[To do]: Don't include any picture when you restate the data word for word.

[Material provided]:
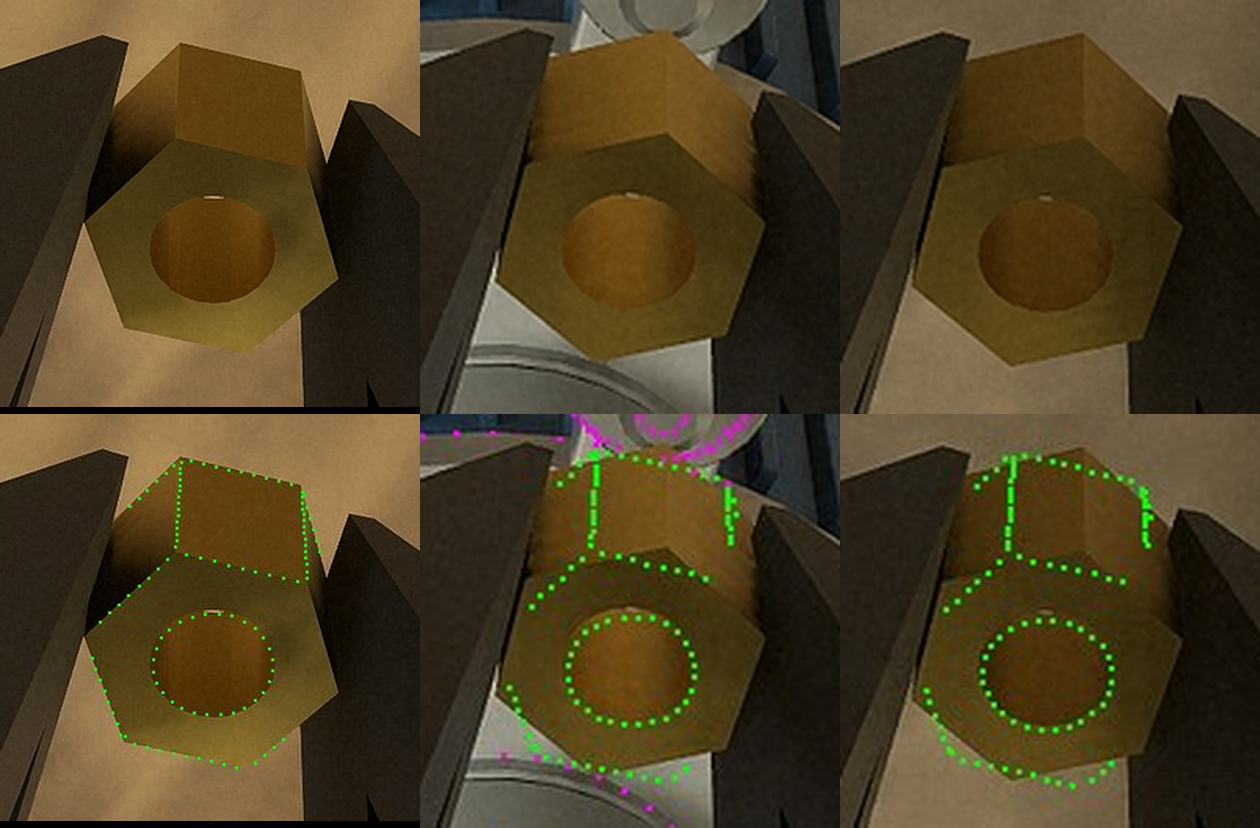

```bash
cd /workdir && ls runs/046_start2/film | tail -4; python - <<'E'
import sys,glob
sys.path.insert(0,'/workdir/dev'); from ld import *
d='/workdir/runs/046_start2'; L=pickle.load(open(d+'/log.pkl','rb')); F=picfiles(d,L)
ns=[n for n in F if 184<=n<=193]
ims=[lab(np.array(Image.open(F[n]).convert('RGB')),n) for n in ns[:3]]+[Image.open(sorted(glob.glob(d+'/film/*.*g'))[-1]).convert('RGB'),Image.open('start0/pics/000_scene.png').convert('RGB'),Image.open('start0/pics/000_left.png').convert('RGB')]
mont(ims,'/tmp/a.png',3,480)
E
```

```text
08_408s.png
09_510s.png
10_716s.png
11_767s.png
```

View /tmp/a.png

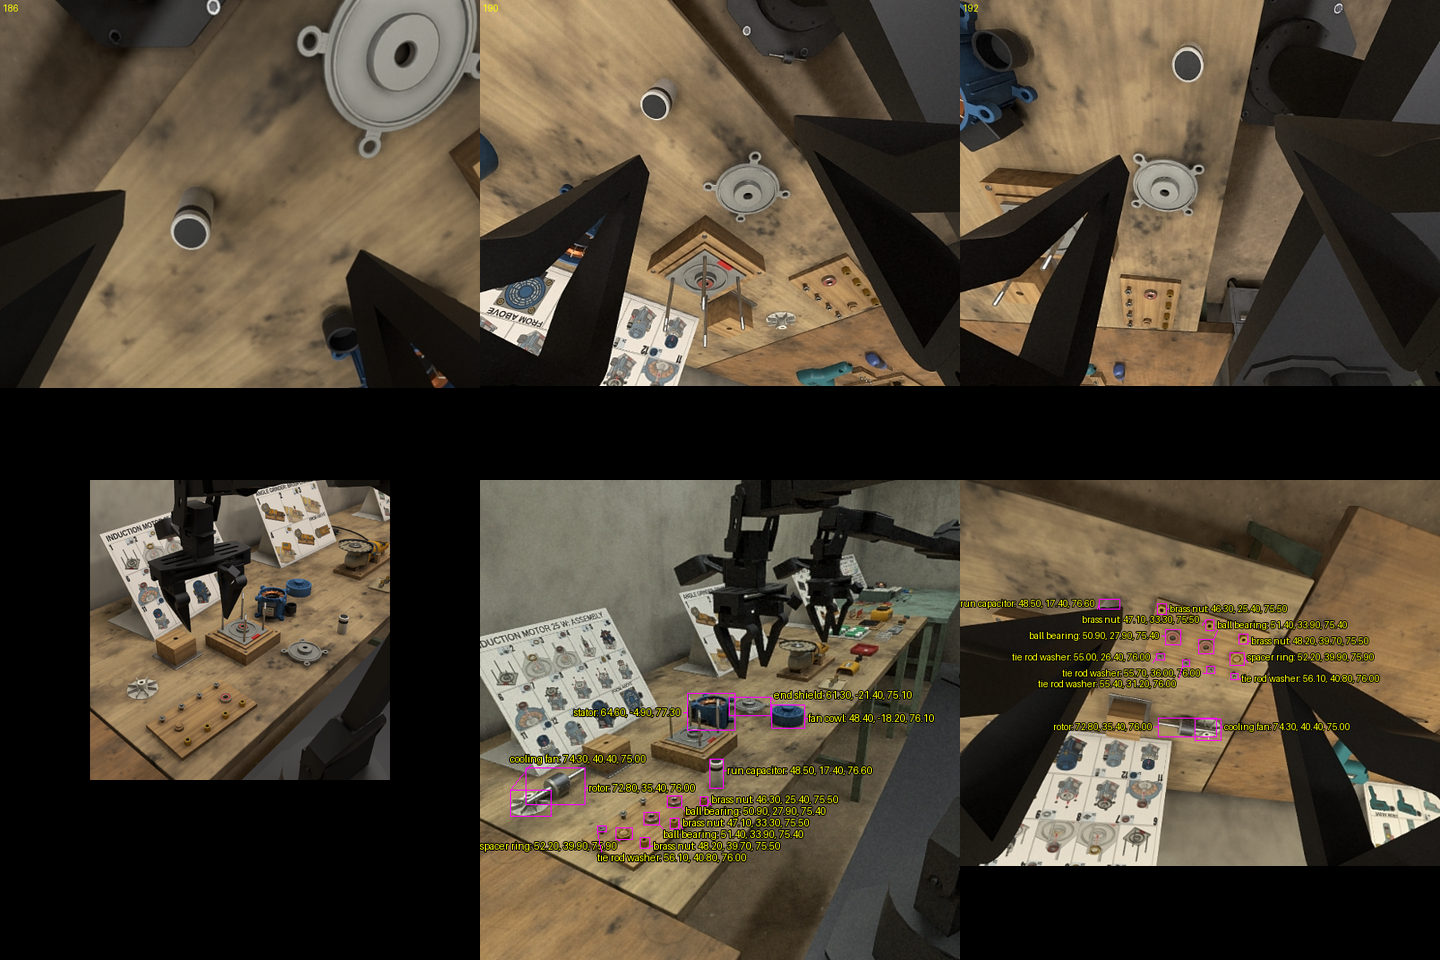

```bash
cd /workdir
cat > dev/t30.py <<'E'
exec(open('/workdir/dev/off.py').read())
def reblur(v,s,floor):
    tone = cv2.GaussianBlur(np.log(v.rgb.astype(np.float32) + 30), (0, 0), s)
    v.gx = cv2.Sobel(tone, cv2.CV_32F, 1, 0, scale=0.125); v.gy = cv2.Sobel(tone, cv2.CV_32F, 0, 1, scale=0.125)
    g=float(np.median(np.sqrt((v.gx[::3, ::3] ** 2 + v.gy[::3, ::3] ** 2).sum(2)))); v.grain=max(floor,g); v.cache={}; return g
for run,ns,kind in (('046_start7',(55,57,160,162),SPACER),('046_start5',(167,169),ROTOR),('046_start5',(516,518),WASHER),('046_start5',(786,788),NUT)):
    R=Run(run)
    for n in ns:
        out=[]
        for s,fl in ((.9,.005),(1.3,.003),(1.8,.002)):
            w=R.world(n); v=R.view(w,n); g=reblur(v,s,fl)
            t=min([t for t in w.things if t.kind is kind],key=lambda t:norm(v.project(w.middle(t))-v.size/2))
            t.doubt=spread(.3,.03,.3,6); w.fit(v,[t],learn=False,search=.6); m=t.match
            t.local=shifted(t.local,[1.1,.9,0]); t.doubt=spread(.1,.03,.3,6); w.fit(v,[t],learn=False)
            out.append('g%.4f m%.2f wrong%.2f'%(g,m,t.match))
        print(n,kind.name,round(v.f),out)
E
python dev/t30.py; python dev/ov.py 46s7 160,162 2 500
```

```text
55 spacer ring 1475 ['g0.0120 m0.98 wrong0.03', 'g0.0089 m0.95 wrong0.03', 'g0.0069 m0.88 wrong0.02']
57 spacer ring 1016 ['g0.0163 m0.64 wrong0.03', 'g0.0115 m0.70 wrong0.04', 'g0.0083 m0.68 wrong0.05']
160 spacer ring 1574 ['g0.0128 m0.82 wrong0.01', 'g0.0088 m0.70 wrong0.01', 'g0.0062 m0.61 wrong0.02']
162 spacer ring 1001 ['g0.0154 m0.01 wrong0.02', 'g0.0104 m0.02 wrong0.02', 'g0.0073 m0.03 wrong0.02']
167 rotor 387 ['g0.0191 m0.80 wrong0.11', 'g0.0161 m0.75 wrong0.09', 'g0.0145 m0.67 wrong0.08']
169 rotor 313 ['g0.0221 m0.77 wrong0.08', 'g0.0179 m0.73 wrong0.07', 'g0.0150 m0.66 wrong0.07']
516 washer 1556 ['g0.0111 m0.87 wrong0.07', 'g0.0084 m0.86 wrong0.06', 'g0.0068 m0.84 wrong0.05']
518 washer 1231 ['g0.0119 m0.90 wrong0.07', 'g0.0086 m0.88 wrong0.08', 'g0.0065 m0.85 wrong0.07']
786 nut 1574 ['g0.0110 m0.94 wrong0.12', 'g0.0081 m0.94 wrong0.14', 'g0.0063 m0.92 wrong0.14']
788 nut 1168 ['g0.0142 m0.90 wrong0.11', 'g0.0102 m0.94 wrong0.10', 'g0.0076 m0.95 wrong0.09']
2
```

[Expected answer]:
```bash
cd /workdir && ls runs/046_start2/film | tail -4; python - <<'E'
import sys,glob
sys.path.insert(0,'/workdir/dev'); from ld import *
d='/workdir/runs/046_start2'; L=pickle.load(open(d+'/log.pkl','rb')); F=picfiles(d,L)
ns=[n for n in F if 184<=n<=193]
ims=[lab(np.array(Image.open(F[n]).convert('RGB')),n) for n in ns[:3]]+[Image.open(sorted(glob.glob(d+'/film/*.*g'))[-1]).convert('RGB'),Image.open('start0/pics/000_scene.png').convert('RGB'),Image.open('start0/pics/000_left.png').convert('RGB')]
mont(ims,'/tmp/a.png',3,480)
E
```

```text
08_408s.png
09_510s.png
10_716s.png
11_767s.png
```

View /tmp/a.png


```bash
cd /workdir
cat > dev/t30.py <<'E'
exec(open('/workdir/dev/off.py').read())
def reblur(v,s,floor):
    tone = cv2.GaussianBlur(np.log(v.rgb.astype(np.float32) + 30), (0, 0), s)
    v.gx = cv2.Sobel(tone, cv2.CV_32F, 1, 0, scale=0.125); v.gy = cv2.Sobel(tone, cv2.CV_32F, 0, 1, scale=0.125)
    g=float(np.median(np.sqrt((v.gx[::3, ::3] ** 2 + v.gy[::3, ::3] ** 2).sum(2)))); v.grain=max(floor,g); v.cache={}; return g
for run,ns,kind in (('046_start7',(55,57,160,162),SPACER),('046_start5',(167,169),ROTOR),('046_start5',(516,518),WASHER),('046_start5',(786,788),NUT)):
    R=Run(run)
    for n in ns:
        out=[]
        for s,fl in ((.9,.005),(1.3,.003),(1.8,.002)):
            w=R.world(n); v=R.view(w,n); g=reblur(v,s,fl)
            t=min([t for t in w.things if t.kind is kind],key=lambda t:norm(v.project(w.middle(t))-v.size/2))
            t.doubt=spread(.3,.03,.3,6); w.fit(v,[t],learn=False,search=.6); m=t.match
            t.local=shifted(t.local,[1.1,.9,0]); t.doubt=spread(.1,.03,.3,6); w.fit(v,[t],learn=False)
            out.append('g%.4f m%.2f wrong%.2f'%(g,m,t.match))
        print(n,kind.name,round(v.f),out)
E
python dev/t30.py; python dev/ov.py 46s7 160,162 2 500
```

```text
55 spacer ring 1475 ['g0.0120 m0.98 wrong0.03', 'g0.0089 m0.95 wrong0.03', 'g0.0069 m0.88 wrong0.02']
57 spacer ring 1016 ['g0.0163 m0.64 wrong0.03', 'g0.0115 m0.70 wrong0.04', 'g0.0083 m0.68 wrong0.05']
160 spacer ring 1574 ['g0.0128 m0.82 wrong0.01', 'g0.0088 m0.70 wrong0.01', 'g0.0062 m0.61 wrong0.02']
162 spacer ring 1001 ['g0.0154 m0.01 wrong0.02', 'g0.0104 m0.02 wrong0.02', 'g0.0073 m0.03 wrong0.02']
167 rotor 387 ['g0.0191 m0.80 wrong0.11', 'g0.0161 m0.75 wrong0.09', 'g0.0145 m0.67 wrong0.08']
169 rotor 313 ['g0.0221 m0.77 wrong0.08', 'g0.0179 m0.73 wrong0.07', 'g0.0150 m0.66 wrong0.07']
516 washer 1556 ['g0.0111 m0.87 wrong0.07', 'g0.0084 m0.86 wrong0.06', 'g0.0068 m0.84 wrong0.05']
518 washer 1231 ['g0.0119 m0.90 wrong0.07', 'g0.0086 m0.88 wrong0.08', 'g0.0065 m0.85 wrong0.07']
786 nut 1574 ['g0.0110 m0.94 wrong0.12', 'g0.0081 m0.94 wrong0.14', 'g0.0063 m0.92 wrong0.14']
788 nut 1168 ['g0.0142 m0.90 wrong0.11', 'g0.0102 m0.94 wrong0.10', 'g0.0076 m0.95 wrong0.09']
2
```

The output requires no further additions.